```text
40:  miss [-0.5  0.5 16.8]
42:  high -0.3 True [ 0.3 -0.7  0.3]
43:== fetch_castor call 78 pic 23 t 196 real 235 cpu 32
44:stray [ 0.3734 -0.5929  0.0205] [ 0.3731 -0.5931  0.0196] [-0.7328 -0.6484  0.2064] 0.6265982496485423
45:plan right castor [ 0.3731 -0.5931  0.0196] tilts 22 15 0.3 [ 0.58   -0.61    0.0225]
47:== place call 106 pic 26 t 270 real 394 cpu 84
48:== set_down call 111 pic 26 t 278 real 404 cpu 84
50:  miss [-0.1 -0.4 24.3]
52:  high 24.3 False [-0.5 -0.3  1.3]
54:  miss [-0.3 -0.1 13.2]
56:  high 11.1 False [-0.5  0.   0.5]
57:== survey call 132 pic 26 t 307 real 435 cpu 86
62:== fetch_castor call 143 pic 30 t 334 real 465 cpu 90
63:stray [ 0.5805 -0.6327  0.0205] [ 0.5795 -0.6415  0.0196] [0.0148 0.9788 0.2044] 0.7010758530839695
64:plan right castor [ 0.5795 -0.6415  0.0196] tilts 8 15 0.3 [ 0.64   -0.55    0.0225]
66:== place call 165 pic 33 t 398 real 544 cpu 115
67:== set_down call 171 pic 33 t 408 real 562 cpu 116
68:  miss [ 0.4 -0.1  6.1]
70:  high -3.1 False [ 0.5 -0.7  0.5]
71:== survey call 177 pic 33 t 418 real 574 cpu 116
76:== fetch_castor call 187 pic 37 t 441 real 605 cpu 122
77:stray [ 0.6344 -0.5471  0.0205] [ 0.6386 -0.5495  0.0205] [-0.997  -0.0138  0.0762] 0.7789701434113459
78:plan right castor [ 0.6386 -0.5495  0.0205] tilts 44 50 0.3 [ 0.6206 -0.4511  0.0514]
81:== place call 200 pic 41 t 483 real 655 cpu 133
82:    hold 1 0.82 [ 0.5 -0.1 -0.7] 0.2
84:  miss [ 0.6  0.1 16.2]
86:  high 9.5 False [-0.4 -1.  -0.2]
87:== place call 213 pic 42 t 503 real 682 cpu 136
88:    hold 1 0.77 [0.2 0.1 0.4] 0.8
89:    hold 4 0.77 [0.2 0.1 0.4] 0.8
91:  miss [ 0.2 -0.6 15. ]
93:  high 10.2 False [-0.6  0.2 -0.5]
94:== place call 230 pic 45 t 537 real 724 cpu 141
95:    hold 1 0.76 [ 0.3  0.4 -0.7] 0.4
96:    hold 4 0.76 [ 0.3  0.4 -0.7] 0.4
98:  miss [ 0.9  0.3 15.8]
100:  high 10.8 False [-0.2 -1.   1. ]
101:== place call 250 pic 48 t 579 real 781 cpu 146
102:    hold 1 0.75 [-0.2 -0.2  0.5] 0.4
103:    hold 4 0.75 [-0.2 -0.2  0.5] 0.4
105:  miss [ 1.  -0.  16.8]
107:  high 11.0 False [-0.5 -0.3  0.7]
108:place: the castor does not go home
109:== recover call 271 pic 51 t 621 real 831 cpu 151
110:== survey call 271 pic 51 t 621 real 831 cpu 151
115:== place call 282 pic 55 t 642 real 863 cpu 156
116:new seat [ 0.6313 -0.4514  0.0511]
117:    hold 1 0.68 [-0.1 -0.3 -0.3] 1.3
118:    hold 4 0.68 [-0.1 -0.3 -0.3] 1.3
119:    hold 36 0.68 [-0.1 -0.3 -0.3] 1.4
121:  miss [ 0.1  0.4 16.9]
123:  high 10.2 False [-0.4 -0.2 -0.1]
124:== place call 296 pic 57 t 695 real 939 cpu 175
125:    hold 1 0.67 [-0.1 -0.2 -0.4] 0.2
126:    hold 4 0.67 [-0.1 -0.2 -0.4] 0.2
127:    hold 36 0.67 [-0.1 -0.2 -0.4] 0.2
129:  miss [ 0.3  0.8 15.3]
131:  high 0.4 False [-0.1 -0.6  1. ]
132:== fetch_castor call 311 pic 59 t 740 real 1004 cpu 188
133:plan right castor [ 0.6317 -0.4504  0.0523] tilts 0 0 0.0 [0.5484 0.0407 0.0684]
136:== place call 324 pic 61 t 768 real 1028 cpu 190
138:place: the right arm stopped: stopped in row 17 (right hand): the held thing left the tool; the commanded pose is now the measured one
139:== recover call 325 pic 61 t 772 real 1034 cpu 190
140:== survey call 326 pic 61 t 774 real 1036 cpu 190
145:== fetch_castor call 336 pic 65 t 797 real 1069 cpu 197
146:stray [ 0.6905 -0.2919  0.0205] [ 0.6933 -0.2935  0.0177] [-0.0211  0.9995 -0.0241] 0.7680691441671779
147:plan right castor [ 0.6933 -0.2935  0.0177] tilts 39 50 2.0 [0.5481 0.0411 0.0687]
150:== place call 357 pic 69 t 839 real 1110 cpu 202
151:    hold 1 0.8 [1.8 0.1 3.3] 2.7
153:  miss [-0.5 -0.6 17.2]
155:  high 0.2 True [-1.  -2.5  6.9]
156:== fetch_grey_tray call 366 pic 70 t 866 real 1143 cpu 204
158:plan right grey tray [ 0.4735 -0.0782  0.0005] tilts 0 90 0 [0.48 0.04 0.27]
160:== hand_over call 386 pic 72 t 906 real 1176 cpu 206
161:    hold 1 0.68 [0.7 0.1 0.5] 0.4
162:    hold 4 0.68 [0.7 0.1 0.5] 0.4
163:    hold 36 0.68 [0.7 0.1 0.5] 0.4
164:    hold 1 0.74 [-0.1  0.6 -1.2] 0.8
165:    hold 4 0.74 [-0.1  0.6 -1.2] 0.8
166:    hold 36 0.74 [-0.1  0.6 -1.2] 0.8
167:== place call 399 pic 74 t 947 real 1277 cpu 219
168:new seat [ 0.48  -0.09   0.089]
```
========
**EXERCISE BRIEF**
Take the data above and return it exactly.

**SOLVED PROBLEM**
```text
40:  miss [-0.5  0.5 16.8]
42:  high -0.3 True [ 0.3 -0.7  0.3]
43:== fetch_castor call 78 pic 23 t 196 real 235 cpu 32
44:stray [ 0.3734 -0.5929  0.0205] [ 0.3731 -0.5931  0.0196] [-0.7328 -0.6484  0.2064] 0.6265982496485423
45:plan right castor [ 0.3731 -0.5931  0.0196] tilts 22 15 0.3 [ 0.58   -0.61    0.0225]
47:== place call 106 pic 26 t 270 real 394 cpu 84
48:== set_down call 111 pic 26 t 278 real 404 cpu 84
50:  miss [-0.1 -0.4 24.3]
52:  high 24.3 False [-0.5 -0.3  1.3]
54:  miss [-0.3 -0.1 13.2]
56:  high 11.1 False [-0.5  0.   0.5]
57:== survey call 132 pic 26 t 307 real 435 cpu 86
62:== fetch_castor call 143 pic 30 t 334 real 465 cpu 90
63:stray [ 0.5805 -0.6327  0.0205] [ 0.5795 -0.6415  0.0196] [0.0148 0.9788 0.2044] 0.7010758530839695
64:plan right castor [ 0.5795 -0.6415  0.0196] tilts 8 15 0.3 [ 0.64   -0.55    0.0225]
66:== place call 165 pic 33 t 398 real 544 cpu 115
67:== set_down call 171 pic 33 t 408 real 562 cpu 116
68:  miss [ 0.4 -0.1  6.1]
70:  high -3.1 False [ 0.5 -0.7  0.5]
71:== survey call 177 pic 33 t 418 real 574 cpu 116
76:== fetch_castor call 187 pic 37 t 441 real 605 cpu 122
77:stray [ 0.6344 -0.5471  0.0205] [ 0.6386 -0.5495  0.0205] [-0.997  -0.0138  0.0762] 0.7789701434113459
78:plan right castor [ 0.6386 -0.5495  0.0205] tilts 44 50 0.3 [ 0.6206 -0.4511  0.0514]
81:== place call 200 pic 41 t 483 real 655 cpu 133
82:    hold 1 0.82 [ 0.5 -0.1 -0.7] 0.2
84:  miss [ 0.6  0.1 16.2]
86:  high 9.5 False [-0.4 -1.  -0.2]
87:== place call 213 pic 42 t 503 real 682 cpu 136
88:    hold 1 0.77 [0.2 0.1 0.4] 0.8
89:    hold 4 0.77 [0.2 0.1 0.4] 0.8
91:  miss [ 0.2 -0.6 15. ]
93:  high 10.2 False [-0.6  0.2 -0.5]
94:== place call 230 pic 45 t 537 real 724 cpu 141
95:    hold 1 0.76 [ 0.3  0.4 -0.7] 0.4
96:    hold 4 0.76 [ 0.3  0.4 -0.7] 0.4
98:  miss [ 0.9  0.3 15.8]
100:  high 10.8 False [-0.2 -1.   1. ]
101:== place call 250 pic 48 t 579 real 781 cpu 146
102:    hold 1 0.75 [-0.2 -0.2  0.5] 0.4
103:    hold 4 0.75 [-0.2 -0.2  0.5] 0.4
105:  miss [ 1.  -0.  16.8]
107:  high 11.0 False [-0.5 -0.3  0.7]
108:place: the castor does not go home
109:== recover call 271 pic 51 t 621 real 831 cpu 151
110:== survey call 271 pic 51 t 621 real 831 cpu 151
115:== place call 282 pic 55 t 642 real 863 cpu 156
116:new seat [ 0.6313 -0.4514  0.0511]
117:    hold 1 0.68 [-0.1 -0.3 -0.3] 1.3
118:    hold 4 0.68 [-0.1 -0.3 -0.3] 1.3
119:    hold 36 0.68 [-0.1 -0.3 -0.3] 1.4
121:  miss [ 0.1  0.4 16.9]
123:  high 10.2 False [-0.4 -0.2 -0.1]
124:== place call 296 pic 57 t 695 real 939 cpu 175
125:    hold 1 0.67 [-0.1 -0.2 -0.4] 0.2
126:    hold 4 0.67 [-0.1 -0.2 -0.4] 0.2
127:    hold 36 0.67 [-0.1 -0.2 -0.4] 0.2
129:  miss [ 0.3  0.8 15.3]
131:  high 0.4 False [-0.1 -0.6  1. ]
132:== fetch_castor call 311 pic 59 t 740 real 1004 cpu 188
133:plan right castor [ 0.6317 -0.4504  0.0523] tilts 0 0 0.0 [0.5484 0.0407 0.0684]
136:== place call 324 pic 61 t 768 real 1028 cpu 190
138:place: the right arm stopped: stopped in row 17 (right hand): the held thing left the tool; the commanded pose is now the measured one
139:== recover call 325 pic 61 t 772 real 1034 cpu 190
140:== survey call 326 pic 61 t 774 real 1036 cpu 190
145:== fetch_castor call 336 pic 65 t 797 real 1069 cpu 197
146:stray [ 0.6905 -0.2919  0.0205] [ 0.6933 -0.2935  0.0177] [-0.0211  0.9995 -0.0241] 0.7680691441671779
147:plan right castor [ 0.6933 -0.2935  0.0177] tilts 39 50 2.0 [0.5481 0.0411 0.0687]
150:== place call 357 pic 69 t 839 real 1110 cpu 202
151:    hold 1 0.8 [1.8 0.1 3.3] 2.7
153:  miss [-0.5 -0.6 17.2]
155:  high 0.2 True [-1.  -2.5  6.9]
156:== fetch_grey_tray call 366 pic 70 t 866 real 1143 cpu 204
158:plan right grey tray [ 0.4735 -0.0782  0.0005] tilts 0 90 0 [0.48 0.04 0.27]
160:== hand_over call 386 pic 72 t 906 real 1176 cpu 206
161:    hold 1 0.68 [0.7 0.1 0.5] 0.4
162:    hold 4 0.68 [0.7 0.1 0.5] 0.4
163:    hold 36 0.68 [0.7 0.1 0.5] 0.4
164:    hold 1 0.74 [-0.1  0.6 -1.2] 0.8
165:    hold 4 0.74 [-0.1  0.6 -1.2] 0.8
166:    hold 36 0.74 [-0.1  0.6 -1.2] 0.8
167:== place call 399 pic 74 t 947 real 1277 cpu 219
168:new seat [ 0.48  -0.09   0.089]
```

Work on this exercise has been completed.